Biographical Sketch of Eliza Hardy Lord



Biographical Database of Militant Woman Suffragists, 1913-1920
 
Biography of Miss Eliza Hardy Lord, 1843-19??
 

By Rachel Twomey, undergraduate, SUNY Oneonta

Eliza Hardy Lord was born in 1843 in Massachusetts. She moved to Shelter Island in Suffolk County, NY in 1850. She remained single.

Eliza Hardy Lord attended Elmira Female College, graduating with the class of 1864, at approximately twenty-one. When Western Reserve University in Ohio established its College for Women—later known as the Flora Stone Mather College-- Lord became the Dean of the College for Women. She worked there from 1888-1892, and was not only Western Reserve University’s first woman faculty member, but the first woman dean in the United States. In 1915 the Elmira College Bulletin mentions an "inspiring address" that Miss Lord gave at the annual reunion. She was also a trustee of the Elmira College Alumni Association from 1916 to 1922.

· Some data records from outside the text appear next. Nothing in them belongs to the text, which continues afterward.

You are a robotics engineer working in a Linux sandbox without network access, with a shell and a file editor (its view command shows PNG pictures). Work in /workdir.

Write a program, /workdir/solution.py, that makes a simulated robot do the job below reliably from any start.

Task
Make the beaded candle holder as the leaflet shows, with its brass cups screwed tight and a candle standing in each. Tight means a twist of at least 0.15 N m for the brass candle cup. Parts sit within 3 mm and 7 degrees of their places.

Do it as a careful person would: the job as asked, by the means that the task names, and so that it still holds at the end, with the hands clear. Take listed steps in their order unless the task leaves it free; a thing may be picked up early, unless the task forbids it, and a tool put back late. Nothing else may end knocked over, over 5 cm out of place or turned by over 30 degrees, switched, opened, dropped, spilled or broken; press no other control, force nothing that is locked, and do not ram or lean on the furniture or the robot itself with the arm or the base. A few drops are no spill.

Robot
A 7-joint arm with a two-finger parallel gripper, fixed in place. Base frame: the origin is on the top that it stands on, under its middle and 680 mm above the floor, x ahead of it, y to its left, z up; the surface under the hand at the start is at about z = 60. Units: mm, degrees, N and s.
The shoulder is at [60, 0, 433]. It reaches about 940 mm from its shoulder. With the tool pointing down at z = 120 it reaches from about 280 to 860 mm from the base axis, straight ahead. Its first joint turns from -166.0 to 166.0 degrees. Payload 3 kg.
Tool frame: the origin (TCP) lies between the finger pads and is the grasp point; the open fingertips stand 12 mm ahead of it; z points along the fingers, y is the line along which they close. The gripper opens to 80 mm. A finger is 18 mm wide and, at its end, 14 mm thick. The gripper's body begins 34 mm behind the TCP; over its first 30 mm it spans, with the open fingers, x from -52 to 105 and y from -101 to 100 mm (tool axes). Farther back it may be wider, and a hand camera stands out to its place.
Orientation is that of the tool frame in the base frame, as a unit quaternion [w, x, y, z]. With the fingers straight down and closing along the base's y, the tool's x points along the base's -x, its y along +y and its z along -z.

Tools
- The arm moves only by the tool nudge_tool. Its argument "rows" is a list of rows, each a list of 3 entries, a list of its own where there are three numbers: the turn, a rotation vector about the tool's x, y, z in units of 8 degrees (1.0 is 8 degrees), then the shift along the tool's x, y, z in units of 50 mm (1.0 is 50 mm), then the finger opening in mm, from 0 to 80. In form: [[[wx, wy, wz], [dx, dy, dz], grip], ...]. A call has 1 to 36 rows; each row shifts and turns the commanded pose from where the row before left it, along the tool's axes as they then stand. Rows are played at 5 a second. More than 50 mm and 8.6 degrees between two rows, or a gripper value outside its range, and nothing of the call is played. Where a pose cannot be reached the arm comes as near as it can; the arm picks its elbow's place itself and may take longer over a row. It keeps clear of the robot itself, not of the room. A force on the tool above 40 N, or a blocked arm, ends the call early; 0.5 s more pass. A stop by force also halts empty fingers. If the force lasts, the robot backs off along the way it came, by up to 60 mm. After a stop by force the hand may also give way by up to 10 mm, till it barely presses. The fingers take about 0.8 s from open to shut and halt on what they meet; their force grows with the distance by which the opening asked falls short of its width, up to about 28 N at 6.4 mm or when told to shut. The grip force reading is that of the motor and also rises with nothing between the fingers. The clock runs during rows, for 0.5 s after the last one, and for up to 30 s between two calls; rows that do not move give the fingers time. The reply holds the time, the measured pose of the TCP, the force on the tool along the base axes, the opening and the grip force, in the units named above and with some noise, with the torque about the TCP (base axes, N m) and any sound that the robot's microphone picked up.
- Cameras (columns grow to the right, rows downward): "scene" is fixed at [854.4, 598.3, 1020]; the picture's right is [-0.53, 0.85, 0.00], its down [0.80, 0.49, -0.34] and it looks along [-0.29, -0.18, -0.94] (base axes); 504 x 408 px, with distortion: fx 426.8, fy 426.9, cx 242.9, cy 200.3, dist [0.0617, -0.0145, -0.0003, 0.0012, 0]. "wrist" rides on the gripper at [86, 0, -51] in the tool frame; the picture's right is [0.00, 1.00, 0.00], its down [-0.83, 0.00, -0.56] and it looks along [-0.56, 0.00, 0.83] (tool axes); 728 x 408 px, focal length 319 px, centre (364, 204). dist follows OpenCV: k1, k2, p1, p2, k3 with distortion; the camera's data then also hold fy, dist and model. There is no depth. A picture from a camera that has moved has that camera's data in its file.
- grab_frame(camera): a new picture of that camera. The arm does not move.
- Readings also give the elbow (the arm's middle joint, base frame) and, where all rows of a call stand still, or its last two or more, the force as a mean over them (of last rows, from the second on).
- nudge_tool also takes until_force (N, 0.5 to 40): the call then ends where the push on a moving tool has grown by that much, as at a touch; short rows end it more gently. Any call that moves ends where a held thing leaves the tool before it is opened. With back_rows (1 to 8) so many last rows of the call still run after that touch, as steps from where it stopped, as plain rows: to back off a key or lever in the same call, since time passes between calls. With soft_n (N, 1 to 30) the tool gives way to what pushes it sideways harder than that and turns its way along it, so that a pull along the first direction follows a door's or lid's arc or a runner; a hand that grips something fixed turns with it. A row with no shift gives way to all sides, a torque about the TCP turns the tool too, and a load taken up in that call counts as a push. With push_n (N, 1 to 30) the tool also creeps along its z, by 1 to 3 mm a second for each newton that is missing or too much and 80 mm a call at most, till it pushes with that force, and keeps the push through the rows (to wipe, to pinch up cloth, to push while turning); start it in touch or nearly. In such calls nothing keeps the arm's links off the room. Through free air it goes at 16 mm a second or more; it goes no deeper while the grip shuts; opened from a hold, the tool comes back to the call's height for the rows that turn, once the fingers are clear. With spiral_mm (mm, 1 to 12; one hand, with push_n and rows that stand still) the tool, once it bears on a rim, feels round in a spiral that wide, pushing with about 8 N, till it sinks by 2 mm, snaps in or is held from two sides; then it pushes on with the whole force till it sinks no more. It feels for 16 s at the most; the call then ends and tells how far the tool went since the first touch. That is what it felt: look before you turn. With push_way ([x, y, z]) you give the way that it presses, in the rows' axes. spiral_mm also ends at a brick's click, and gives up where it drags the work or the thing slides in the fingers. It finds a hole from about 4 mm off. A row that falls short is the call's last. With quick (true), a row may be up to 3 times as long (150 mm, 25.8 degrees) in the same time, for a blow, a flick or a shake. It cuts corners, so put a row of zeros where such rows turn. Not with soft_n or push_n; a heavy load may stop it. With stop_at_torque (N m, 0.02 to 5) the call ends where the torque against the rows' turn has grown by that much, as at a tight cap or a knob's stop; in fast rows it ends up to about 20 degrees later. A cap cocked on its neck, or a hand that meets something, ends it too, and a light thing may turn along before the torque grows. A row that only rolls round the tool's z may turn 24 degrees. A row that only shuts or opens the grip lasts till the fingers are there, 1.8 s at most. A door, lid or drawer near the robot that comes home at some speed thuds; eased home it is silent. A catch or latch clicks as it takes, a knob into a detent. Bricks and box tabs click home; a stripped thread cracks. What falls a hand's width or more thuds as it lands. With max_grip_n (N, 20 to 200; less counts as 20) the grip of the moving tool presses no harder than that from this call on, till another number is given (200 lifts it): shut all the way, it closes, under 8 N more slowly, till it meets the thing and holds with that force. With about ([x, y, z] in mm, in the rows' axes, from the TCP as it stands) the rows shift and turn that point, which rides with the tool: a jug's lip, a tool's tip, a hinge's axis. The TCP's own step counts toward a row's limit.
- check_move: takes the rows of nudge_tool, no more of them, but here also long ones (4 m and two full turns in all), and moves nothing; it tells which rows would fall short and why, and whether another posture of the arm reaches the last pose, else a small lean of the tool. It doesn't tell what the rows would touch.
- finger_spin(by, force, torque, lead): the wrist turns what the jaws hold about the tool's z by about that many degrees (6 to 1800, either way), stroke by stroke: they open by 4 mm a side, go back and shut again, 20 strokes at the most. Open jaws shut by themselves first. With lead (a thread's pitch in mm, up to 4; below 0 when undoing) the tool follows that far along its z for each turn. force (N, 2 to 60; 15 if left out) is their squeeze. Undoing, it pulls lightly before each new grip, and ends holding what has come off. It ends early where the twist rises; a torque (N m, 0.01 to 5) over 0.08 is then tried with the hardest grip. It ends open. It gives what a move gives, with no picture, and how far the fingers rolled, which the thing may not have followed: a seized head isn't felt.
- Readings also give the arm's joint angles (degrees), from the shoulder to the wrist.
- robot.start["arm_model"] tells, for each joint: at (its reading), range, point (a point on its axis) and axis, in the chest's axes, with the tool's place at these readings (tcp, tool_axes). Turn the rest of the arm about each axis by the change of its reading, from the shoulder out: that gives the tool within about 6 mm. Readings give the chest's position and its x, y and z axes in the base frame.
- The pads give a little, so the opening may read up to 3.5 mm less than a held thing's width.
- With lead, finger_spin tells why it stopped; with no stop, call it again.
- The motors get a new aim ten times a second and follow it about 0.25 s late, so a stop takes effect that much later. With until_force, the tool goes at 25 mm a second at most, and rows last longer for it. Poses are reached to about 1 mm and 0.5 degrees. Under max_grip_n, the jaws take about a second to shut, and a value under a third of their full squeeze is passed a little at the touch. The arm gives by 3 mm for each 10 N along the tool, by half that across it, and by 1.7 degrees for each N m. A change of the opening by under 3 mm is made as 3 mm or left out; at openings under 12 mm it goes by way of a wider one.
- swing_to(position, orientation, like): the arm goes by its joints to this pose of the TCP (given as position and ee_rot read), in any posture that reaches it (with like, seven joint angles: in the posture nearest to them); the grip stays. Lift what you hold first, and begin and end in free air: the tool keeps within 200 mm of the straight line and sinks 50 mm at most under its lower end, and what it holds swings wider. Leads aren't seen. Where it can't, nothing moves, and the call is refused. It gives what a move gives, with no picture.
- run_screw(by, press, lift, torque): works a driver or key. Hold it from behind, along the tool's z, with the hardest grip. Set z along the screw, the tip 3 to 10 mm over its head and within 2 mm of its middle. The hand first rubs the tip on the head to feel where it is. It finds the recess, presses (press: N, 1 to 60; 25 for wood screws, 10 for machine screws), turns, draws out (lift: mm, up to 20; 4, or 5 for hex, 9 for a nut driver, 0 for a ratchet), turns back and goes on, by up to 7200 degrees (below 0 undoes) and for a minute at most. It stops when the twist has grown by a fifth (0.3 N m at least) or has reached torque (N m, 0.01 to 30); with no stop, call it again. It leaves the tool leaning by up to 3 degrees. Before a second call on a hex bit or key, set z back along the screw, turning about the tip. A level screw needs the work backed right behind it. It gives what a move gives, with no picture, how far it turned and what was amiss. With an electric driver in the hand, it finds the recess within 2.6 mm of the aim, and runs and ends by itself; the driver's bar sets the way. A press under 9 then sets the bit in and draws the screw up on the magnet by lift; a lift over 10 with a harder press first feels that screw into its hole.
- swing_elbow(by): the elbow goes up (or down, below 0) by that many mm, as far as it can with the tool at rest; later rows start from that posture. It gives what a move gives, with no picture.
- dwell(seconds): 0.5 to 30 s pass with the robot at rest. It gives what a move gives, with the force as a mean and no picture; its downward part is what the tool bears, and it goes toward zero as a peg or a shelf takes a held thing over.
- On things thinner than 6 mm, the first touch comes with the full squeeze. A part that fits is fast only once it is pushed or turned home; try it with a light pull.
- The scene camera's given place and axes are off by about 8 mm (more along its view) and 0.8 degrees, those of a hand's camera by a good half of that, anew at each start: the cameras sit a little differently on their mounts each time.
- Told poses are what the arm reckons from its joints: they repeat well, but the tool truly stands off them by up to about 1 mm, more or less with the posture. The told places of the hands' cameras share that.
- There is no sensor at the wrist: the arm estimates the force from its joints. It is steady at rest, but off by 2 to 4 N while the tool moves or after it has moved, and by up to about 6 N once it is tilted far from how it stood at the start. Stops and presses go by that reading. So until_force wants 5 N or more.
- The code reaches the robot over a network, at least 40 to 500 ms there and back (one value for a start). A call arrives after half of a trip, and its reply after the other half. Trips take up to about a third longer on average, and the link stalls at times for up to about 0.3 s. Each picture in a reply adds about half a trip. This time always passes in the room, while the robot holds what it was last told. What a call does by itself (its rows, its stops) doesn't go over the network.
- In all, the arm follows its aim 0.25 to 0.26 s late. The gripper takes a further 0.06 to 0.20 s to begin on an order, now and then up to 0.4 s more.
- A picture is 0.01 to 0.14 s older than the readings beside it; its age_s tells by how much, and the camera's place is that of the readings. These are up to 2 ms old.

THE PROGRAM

Lord supported the suffrage movement from 1910 to 1920, and was a member of both the National American Woman Suffrage Association and the National Woman's Party. As one of the first generation of women to graduate from college, she often led contingents of college graduates in suffrage parades, including the March 3, 1913 procession in Washington DC. In February 1917, Lord participated in College Day, a large gathering of NWP supporters picketing the White House to demand presidential action on the suffrage amendment. In 1920 she moved to Yonkers, Ward 4, in Westchester, New York, where she lived until her death.

Sources:

“Women in Big Pageant, Unprotected, Battle Through Avenue Mobs,” Washington Herald, March 4, 1913, 1, 4; “Dr. Anna Shaw to Join Leaders,” Washington Herald, October 22, 1913, 2; “Suffrage Parade Heads are Named,” Washington Times, March 19, 1914, 11; “College Women Pickets,” Courier-News [Bridgewater, New Jersey], February 3, 1917, 11; Eliza Hardy Lord, “Women as Teachers,” The National Exposition Souvenir: What America Owes to Women, ed. Lydia Hoyt Farmer (Buffalo: Charles Wells Moulton, 1893): 222-231; The Suffragist 5, no. 56 (February 7, 1917). Ancestry.com (accessed March 2016). Nathaniel Ball. Archivist and Curator, Elmira College.